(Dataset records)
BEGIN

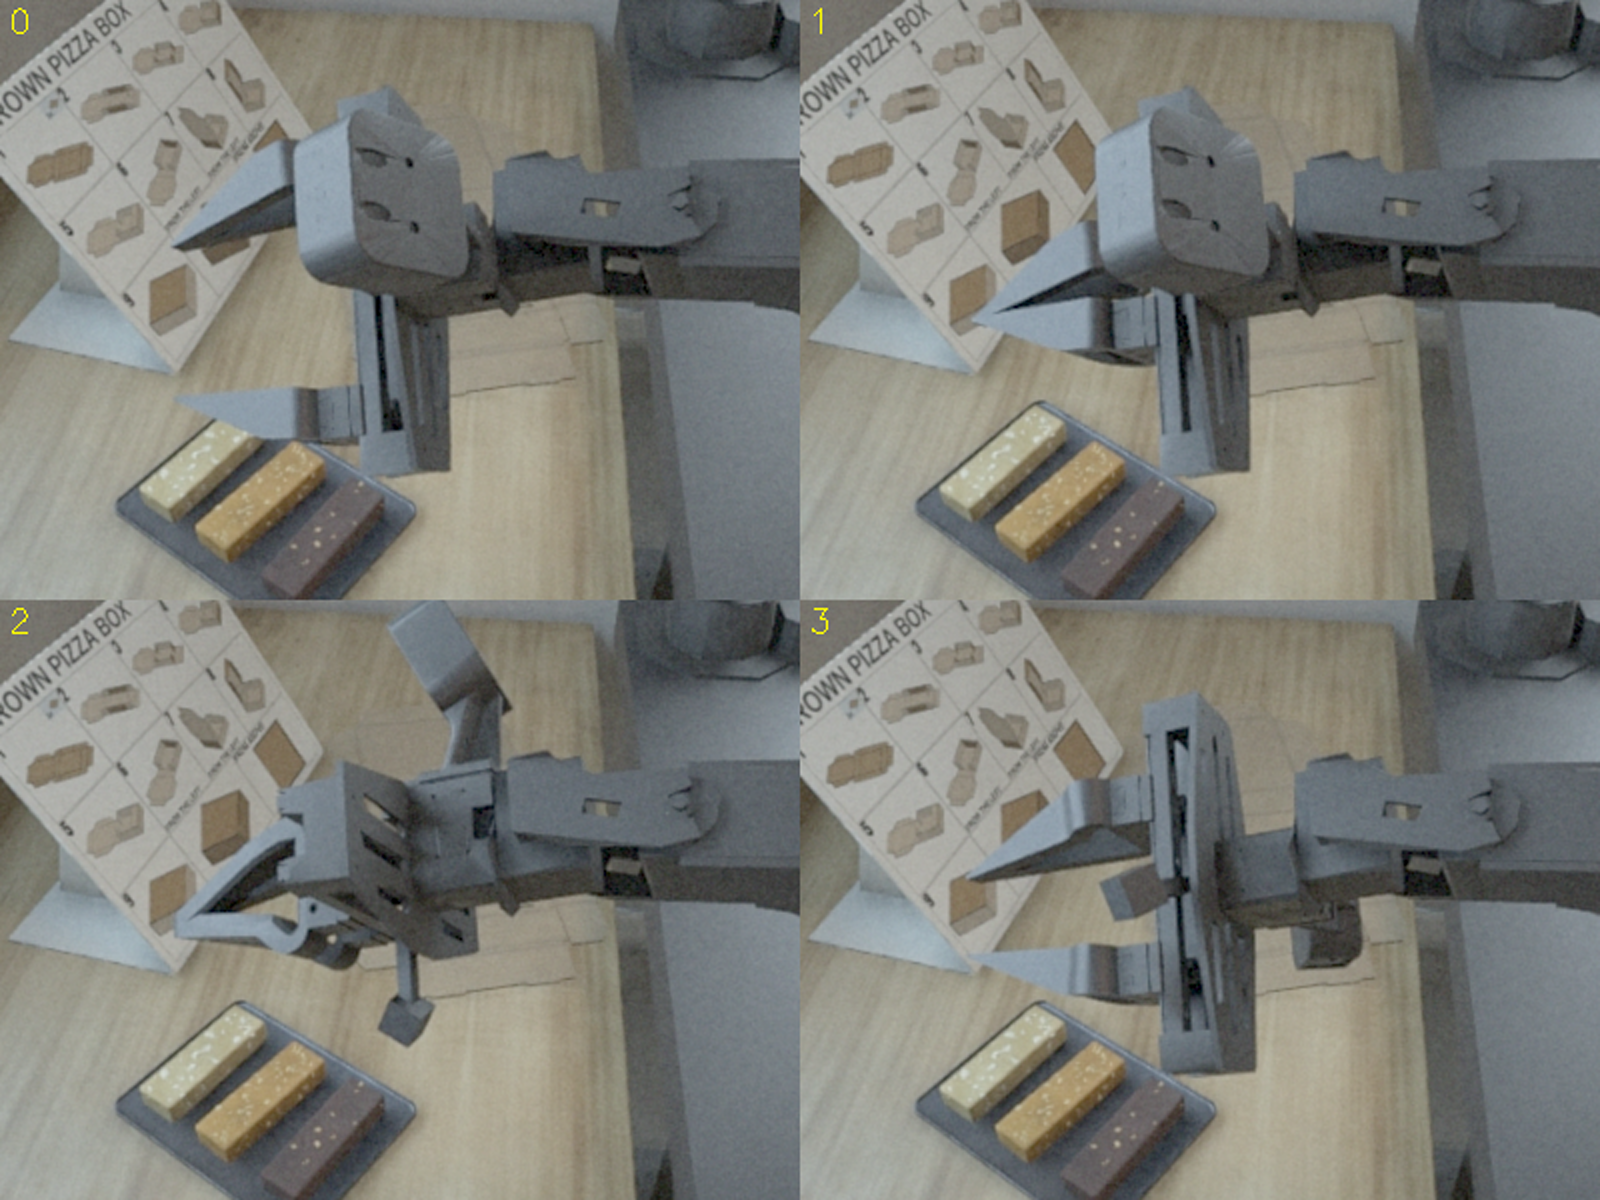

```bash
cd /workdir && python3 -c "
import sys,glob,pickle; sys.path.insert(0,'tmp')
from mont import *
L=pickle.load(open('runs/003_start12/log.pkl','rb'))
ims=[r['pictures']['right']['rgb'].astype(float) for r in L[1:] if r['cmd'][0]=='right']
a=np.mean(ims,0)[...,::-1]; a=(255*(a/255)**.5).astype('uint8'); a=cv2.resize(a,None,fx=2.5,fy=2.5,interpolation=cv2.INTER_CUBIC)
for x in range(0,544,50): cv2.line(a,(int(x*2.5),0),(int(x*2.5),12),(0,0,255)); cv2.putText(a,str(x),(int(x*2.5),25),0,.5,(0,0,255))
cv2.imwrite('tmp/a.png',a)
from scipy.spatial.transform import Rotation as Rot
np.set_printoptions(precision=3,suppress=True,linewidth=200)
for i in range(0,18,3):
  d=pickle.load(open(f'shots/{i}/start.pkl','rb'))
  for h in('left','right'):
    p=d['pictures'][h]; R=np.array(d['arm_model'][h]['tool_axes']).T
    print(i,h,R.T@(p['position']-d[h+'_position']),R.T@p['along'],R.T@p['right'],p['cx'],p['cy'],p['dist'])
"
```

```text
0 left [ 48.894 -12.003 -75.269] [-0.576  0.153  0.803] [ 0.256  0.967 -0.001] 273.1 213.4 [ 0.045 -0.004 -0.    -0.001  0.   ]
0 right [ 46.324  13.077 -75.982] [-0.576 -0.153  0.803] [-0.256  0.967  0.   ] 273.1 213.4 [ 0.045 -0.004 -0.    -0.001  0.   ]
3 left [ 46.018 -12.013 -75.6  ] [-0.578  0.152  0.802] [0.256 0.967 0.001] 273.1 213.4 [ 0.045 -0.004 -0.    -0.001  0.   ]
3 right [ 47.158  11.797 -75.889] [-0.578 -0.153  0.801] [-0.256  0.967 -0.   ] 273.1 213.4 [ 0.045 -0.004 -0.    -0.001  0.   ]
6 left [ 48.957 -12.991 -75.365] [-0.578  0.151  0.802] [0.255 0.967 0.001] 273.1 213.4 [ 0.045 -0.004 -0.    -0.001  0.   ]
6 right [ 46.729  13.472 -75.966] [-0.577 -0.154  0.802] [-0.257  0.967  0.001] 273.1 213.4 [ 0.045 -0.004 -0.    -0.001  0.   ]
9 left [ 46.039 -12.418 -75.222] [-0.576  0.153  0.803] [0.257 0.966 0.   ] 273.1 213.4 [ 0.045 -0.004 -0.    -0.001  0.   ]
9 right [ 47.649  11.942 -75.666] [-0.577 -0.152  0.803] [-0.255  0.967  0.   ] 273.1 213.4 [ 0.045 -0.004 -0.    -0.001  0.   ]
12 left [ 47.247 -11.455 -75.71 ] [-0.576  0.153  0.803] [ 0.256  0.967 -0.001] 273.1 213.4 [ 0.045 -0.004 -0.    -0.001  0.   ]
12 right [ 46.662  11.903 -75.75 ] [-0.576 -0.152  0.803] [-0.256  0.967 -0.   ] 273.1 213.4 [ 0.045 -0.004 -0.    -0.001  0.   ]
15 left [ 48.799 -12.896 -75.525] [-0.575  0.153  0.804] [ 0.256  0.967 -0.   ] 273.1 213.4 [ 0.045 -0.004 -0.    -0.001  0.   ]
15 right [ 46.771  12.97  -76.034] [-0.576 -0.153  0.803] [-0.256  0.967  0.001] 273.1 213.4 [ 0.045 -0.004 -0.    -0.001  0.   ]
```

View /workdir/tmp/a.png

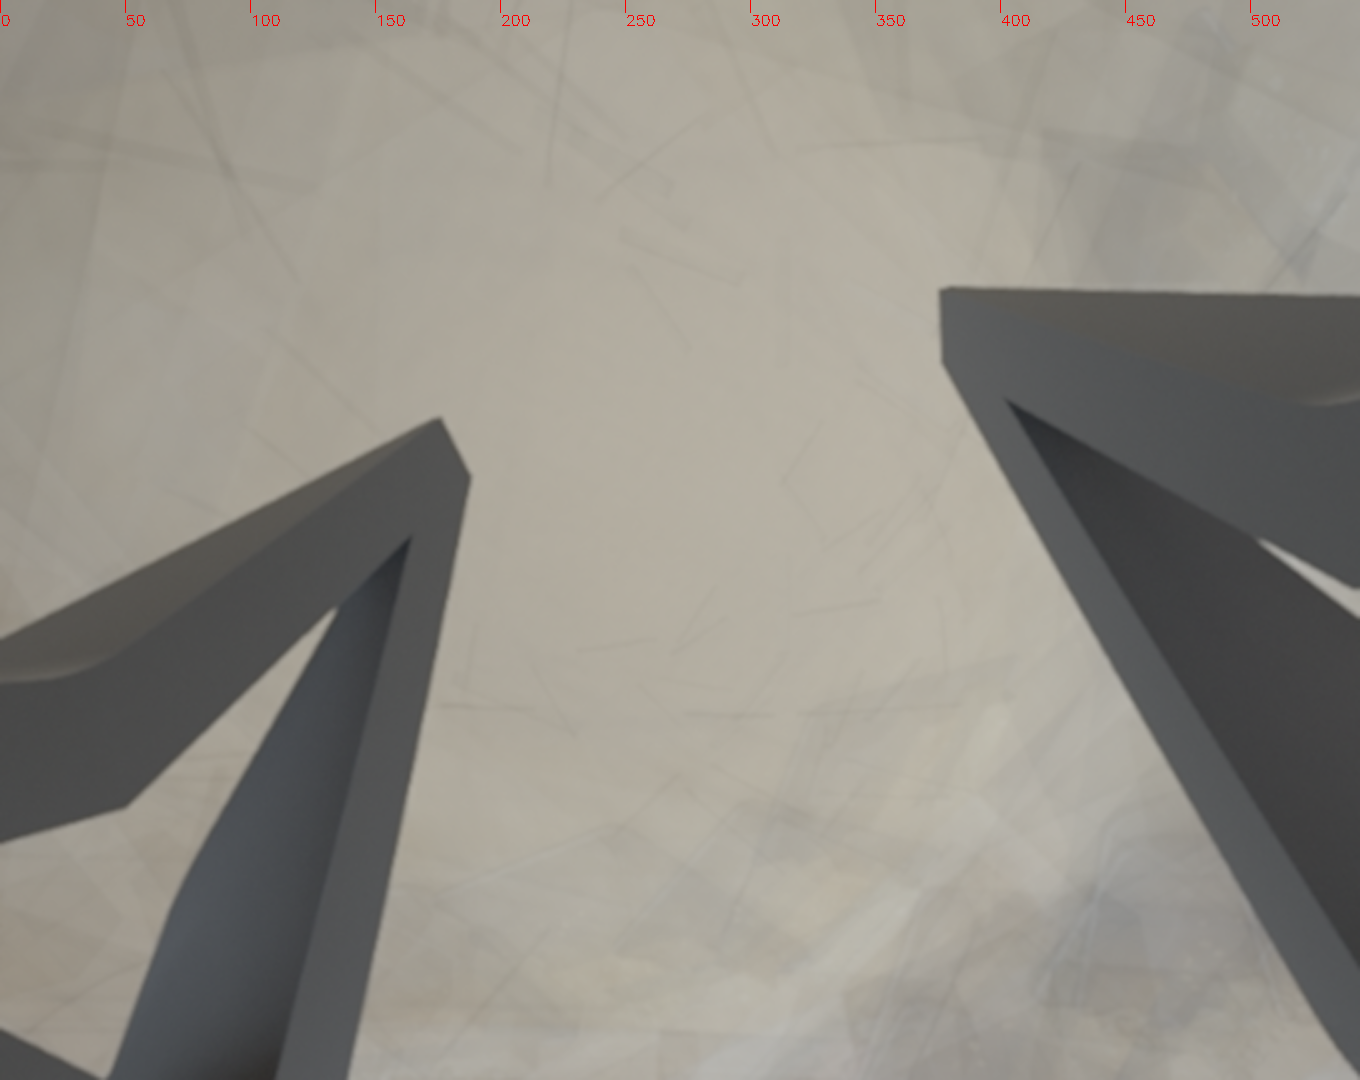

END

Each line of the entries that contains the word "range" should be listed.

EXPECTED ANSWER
for x in range(0,544,50): cv2.line(a,(int(x*2.5),0),(int(x*2.5),12),(0,0,255)); cv2.putText(a,str(x),(int(x*2.5),25),0,.5,(0,0,255))
for i in range(0,18,3):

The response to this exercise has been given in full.